How to care for my husband - struggling to keep him positive

How can I try to keep my husband motivated 

  • Indeed. All I can reflect is that: it doesn't help to get cross/ use the silent treatment / use emotional blackmail (E.G.  you don't  get up and go to the toilet, , you'll be taken to hospital and YOU WILL DIE THERE!). 

    All I can say is that with my husband, who has incurable oesophageal cancer, is that open but calm discussion works with the focus on developing an action plan that the partner agrees to..My husband  has had difficulty with fatigue and so stopped talking walks, This exacerbated oedema and has led to extensive muscle loss. The conversation went something like this: 

    ME: It seems to me that you feel so unwell, you are giving up. If so, I understand. 

    HIM: Whacks chair arm: I AM NOT GIVING UP!

    ME:  I have to ask as I don't know how you feel. But, if you aren't giving up, we need a strategy to address the muscle wastage. Shall we get an exercise regime sorted?

    Exercise regime started. with a mini bike. He is motivated. 

    No idea if this will work with anyone else but finding a way to communicate your concerns calmly  (and have an outcome that you want to achieve) could help? 

  • Thank you for replying to Blackbird20  question.

    It resonates with me.

    My partner is going thru chemo for esophegeal  cancer atm and is not a great talker. He gets down and low energy fatigue 

    Sometimes a motivating reminder that he is still got all his faculties and is able to do stuff....works....everyone is different and relate in different ways ....sometimes another person has more impact ....being not the wife...for example the nurse discussing pain relief  had more success than me saying exactly the same

    Counselling is helpful too he can say anything to them

  • Hi I am having the same trying to keep my husband motivated.He has lung cancer and could only be offered radiotherapy because he has advanced multiple sclerosis and is a type 2 diabetic.I am trying to keep him motivated but to him life is not worth living.I try and be positive for him as I am no stranger to cancer after having tongue cancer twice.my husband is not a talker I try and be positive for him but he just shrugs it off and says he is going to die anyway so talking about it won't help.He is 69 and I am 71 and I am at my wits end.He can't walk and uses an electric wheelchair.He seems only interested in watching football and playing on his playstation.He said he is fed up of taking medication especially pain relief.He tells everyone he is fine but I know he isn't.sorry I can't be much help here I hope you have more luck than me.take care x

  • Hello Shiki

    I am sorry to hear about your husbands diagnosis and glad you reached out.

    You are definitely not alone.

    I found since hubby has been switched to insulin as a type two diabetic his moods are much better because he is able to keep blood sugars more steady.  I just mention this because treatments can play havoc with this with knock on effects apologies if this is already been addressed.

    I think what is helping me to support hubby is taking time out for myself to have a break

    And refresh my own mental health 

    I speak to a therapist about once a month...

    Hubby has begun to move in his way of dealing with his situation and having some support from former colleagues via digital and visits has helped and given something else to think about.

    Can hubby go to a local match?

    Or invite someone around to watch with....give you both a break 

    Overall Shiki take time to support your own needs as you have begun today 

    I hope this helps in some way

    Take care

  • Thank you for replying my husband won't leave the house. he is rude to all family and friends as for taking him to see a match who would want to when nothing pleases him.we have a 2 year old girl dog who is attached to both of us but more so me.i would love to go out but have to use a walker as a couple of small strokes have affected my balance on my right side so I can't even walk my dog as she pulls me over.It is fantastic that your hubby has a lot of support from former colleagues and visitors must help you a lot and give you time to look after you.thank you for responding to me it is appreciated and wishing you and your hubby a good outcome x

  • Hello Shiki

    Good to hear from you. I know it is hard to even find time to reply to a message when you are caring for someone 24/7.

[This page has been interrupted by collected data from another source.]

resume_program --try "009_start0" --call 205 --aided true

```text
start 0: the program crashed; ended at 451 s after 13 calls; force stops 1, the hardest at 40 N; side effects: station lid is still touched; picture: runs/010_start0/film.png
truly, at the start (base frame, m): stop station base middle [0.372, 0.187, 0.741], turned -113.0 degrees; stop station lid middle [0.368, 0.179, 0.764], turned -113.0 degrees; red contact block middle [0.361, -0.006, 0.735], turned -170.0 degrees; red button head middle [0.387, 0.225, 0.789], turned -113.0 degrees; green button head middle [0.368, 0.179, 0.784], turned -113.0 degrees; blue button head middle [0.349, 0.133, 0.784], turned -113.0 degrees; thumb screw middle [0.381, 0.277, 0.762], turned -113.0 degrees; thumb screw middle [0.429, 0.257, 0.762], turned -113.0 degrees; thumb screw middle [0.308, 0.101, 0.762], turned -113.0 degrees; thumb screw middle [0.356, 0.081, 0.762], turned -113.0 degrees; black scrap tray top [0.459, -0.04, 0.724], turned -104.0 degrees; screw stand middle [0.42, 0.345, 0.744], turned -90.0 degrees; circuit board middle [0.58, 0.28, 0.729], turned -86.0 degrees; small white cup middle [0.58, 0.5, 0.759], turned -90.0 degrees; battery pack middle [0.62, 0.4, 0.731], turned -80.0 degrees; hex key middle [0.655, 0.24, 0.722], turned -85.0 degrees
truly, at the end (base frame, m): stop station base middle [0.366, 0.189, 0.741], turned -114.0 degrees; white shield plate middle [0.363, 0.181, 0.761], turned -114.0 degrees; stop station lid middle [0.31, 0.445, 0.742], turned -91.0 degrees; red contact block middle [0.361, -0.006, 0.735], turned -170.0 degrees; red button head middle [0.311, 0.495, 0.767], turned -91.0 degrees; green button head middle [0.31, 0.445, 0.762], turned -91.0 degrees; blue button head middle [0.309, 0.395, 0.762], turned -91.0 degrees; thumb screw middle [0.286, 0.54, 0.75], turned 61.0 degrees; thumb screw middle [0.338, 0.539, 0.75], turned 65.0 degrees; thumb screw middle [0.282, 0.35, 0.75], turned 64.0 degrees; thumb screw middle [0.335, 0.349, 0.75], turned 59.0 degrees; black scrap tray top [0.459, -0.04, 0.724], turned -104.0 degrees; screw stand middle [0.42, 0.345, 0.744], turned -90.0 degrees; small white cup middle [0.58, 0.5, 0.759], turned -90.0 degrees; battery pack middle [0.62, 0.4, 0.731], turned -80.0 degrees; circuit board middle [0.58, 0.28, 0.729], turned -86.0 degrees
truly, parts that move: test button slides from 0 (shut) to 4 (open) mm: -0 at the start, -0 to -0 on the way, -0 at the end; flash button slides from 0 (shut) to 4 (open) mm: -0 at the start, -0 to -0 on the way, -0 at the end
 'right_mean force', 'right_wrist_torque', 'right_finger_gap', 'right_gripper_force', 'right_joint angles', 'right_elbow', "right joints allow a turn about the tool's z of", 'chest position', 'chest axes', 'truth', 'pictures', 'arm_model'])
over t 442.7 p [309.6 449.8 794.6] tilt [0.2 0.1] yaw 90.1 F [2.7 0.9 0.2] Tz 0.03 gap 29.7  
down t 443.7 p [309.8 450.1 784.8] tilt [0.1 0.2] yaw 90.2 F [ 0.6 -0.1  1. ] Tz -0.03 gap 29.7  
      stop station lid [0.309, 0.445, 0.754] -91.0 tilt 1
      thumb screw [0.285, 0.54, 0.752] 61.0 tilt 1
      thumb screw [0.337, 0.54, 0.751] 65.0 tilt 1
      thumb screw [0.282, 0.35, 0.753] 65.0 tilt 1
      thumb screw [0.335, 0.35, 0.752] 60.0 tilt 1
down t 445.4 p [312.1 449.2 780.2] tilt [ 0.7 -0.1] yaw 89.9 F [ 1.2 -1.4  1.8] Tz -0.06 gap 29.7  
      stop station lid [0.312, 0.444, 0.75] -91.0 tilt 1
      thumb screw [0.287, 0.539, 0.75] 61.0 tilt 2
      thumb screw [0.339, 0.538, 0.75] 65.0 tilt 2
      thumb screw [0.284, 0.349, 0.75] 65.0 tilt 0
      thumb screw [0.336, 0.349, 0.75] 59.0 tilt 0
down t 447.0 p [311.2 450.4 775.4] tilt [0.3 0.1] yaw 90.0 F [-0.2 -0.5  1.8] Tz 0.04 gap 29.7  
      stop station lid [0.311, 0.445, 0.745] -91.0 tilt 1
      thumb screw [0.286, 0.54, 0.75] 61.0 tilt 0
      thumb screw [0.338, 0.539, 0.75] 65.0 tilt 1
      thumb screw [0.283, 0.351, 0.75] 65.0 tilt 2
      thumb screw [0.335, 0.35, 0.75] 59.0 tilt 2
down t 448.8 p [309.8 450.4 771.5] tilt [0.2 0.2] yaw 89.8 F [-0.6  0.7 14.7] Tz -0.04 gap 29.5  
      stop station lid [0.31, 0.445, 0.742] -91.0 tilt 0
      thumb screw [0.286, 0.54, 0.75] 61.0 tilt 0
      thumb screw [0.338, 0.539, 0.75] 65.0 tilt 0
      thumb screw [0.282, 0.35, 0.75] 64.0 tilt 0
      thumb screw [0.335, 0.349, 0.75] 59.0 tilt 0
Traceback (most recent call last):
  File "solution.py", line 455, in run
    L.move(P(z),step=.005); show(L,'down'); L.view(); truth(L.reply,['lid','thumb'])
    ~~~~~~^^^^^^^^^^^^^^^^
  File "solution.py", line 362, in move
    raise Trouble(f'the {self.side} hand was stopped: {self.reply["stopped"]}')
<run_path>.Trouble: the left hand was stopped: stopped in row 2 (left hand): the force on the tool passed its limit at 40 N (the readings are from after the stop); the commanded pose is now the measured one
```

    I am sorry hubby is taking his pain and frustration out on you 

    Is this new? 

    I am glad you have your doggie to fuss they are like waggie tailed sunshine arent they?

    Have you thought of going out with your dog walker and your furry friend maybe as far as the nearest bench ? You could sit and enjoy watching doggie play?

    I sometimes have our grand puppy to visit and do similar with daughter in law ....

    Have you spoken to the Helpline or to Macmillan helpline both are good

    concentrate on you....I know you may feel guilty but honestly we cannot save others if we are deflated ourselves and you are carrying such a lot....

    Wife Hugs..

    Thank you for you kind wishes

    hubby is palliative care

    doing okay atm but obviously each day is a new challenge..

    ..it is hard figuring it out isnt it? Its not lijke the romanticised fairy tales on telly when everyone is super strong and deals with it heroically. 

    Reality is harsh and that's why I'm glad for the forum

    You can be yourself frank and honest and I think knowing someone gets it is helpful so thank you for sharing.